Free to Be, You and Me
by Vince Vanguard Vainglorious
Hmmm, I wonder what they’ll be begging for this time, I think. They’ve lost all their power, but they haven’t lost the arrogance.
“Sir the President of the United States is here to see you,” the receptionist announces.
“Does he have the Cuban cigars I asked him to bring this time.”
“No, I don’t think so,” she replies with a wry giggle.
“OK, let him wait a while then.”
One day when I was in school as we said the Pledge of Allegiance, I wasn’t so much stuck on the words that make up the pledge, but the word allegiance itself. Allegiance ~ Loyalty or the obligation of loyalty, as to a nation. It was obvious to me at a young age that it didn’t include “…liberty and justice for all.” that was well - elementary. With all the flag represented the question for me though was did I ally myself with what the flag stood for??? The answer was obvious to me - No.

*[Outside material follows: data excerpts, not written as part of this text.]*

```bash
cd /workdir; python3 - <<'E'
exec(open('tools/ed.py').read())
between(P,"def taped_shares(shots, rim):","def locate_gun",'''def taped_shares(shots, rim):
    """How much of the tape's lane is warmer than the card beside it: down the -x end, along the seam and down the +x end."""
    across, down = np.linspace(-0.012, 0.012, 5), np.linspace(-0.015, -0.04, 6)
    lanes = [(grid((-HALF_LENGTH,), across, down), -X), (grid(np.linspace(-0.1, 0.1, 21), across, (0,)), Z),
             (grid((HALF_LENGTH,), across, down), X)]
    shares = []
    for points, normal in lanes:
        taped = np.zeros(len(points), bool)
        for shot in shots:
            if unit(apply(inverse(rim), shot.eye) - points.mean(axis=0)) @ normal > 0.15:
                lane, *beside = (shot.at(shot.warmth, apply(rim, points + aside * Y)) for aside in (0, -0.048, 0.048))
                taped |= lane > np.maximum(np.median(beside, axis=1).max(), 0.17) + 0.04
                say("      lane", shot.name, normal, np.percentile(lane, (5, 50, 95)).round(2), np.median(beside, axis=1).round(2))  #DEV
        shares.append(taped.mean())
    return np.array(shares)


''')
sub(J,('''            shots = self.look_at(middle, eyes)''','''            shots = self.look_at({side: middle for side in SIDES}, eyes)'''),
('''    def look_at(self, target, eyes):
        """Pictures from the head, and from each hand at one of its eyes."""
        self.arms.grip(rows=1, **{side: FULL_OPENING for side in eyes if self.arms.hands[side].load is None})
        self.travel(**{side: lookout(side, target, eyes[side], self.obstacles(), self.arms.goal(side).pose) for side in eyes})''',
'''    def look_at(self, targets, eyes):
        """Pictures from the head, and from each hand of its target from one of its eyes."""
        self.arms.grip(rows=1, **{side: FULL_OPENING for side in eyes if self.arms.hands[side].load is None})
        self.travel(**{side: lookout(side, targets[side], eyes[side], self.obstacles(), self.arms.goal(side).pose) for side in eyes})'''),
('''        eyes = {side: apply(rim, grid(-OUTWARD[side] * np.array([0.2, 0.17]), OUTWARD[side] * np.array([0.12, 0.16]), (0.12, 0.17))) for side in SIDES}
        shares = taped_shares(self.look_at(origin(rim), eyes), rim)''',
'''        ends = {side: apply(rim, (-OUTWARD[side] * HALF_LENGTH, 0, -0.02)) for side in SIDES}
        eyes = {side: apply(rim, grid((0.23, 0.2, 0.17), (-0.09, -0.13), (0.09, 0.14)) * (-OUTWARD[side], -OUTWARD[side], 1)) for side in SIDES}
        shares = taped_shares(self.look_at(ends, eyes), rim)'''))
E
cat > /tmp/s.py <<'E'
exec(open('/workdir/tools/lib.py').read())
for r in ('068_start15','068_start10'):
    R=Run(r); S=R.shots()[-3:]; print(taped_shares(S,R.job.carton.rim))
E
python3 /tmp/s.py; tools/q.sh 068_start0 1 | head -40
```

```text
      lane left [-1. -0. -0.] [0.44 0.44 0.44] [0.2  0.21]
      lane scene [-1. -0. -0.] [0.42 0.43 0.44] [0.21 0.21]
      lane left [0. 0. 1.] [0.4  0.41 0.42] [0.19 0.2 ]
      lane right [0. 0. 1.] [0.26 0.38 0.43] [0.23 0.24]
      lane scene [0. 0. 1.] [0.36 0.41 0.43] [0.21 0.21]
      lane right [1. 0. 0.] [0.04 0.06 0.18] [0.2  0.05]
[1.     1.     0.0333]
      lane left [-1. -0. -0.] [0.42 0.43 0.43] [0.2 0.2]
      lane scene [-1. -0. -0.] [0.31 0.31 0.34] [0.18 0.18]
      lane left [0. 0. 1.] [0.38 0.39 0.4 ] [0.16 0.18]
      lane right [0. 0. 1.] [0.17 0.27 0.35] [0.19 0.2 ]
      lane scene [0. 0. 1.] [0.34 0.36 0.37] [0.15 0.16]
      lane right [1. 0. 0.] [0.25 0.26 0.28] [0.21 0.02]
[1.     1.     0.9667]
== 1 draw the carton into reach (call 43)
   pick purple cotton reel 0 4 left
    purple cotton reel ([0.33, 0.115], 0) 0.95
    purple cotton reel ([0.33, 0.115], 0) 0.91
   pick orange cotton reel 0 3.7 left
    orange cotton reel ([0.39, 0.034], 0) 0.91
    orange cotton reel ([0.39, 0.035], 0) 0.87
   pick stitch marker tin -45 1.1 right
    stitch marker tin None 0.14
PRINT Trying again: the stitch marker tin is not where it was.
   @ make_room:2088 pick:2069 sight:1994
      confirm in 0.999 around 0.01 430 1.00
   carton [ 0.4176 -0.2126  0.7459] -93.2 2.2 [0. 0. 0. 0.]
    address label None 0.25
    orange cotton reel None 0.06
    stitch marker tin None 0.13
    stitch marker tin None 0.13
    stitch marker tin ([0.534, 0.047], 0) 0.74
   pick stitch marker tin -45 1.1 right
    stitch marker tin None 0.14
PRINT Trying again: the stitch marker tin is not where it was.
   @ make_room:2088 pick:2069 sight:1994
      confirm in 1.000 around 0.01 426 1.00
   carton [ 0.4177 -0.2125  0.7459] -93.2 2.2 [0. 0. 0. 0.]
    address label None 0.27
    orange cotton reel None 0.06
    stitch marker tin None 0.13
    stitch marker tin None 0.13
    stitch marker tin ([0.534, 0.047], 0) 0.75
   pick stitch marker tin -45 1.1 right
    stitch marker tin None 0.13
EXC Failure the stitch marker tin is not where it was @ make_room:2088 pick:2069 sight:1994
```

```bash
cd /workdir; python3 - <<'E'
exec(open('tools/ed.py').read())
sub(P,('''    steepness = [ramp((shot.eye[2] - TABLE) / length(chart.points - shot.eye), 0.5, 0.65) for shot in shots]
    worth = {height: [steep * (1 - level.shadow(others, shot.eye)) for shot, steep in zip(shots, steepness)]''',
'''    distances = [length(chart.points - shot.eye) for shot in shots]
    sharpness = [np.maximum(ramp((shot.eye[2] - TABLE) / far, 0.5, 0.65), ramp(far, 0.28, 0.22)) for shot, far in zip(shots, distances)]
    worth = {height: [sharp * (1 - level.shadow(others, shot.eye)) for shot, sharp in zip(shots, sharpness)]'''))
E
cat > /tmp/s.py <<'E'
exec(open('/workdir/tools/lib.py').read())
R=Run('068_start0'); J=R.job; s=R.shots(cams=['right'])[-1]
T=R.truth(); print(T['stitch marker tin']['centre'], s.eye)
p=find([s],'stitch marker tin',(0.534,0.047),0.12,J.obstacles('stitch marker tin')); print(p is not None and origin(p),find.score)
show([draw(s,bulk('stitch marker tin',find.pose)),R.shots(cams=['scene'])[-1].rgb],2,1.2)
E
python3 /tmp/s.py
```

So then the question became, “Well what do I stand for.” For all of my life the only option ever presented to me was the American Dream a la Martin the King, but for some reason I only dreamed of having my own thing. Would my forefathers who suffered the whips' sting, want me to believe in any other thing. Damn, I’m a poet and I didn’t even know it.
“…We refer to this sound as a Tarzan yell. This class concludes our discussion of African history….” I saw a picture of little African kids going to school in a Life Magazine once. They had on navy blue short pants, crisp white shirts and blue and orange rep ties - I could imagine their British accents. I had on an Izod shirt and some Calvin Klein jeans myself, but I always remembered when the man wearing the Dashiki brought the drum to class. I was so excited that the teacher had to tell me to stop acting a fool and quit dancing. I felt something that at the time, I didn’t really understand. Something shall we say - beyond the music.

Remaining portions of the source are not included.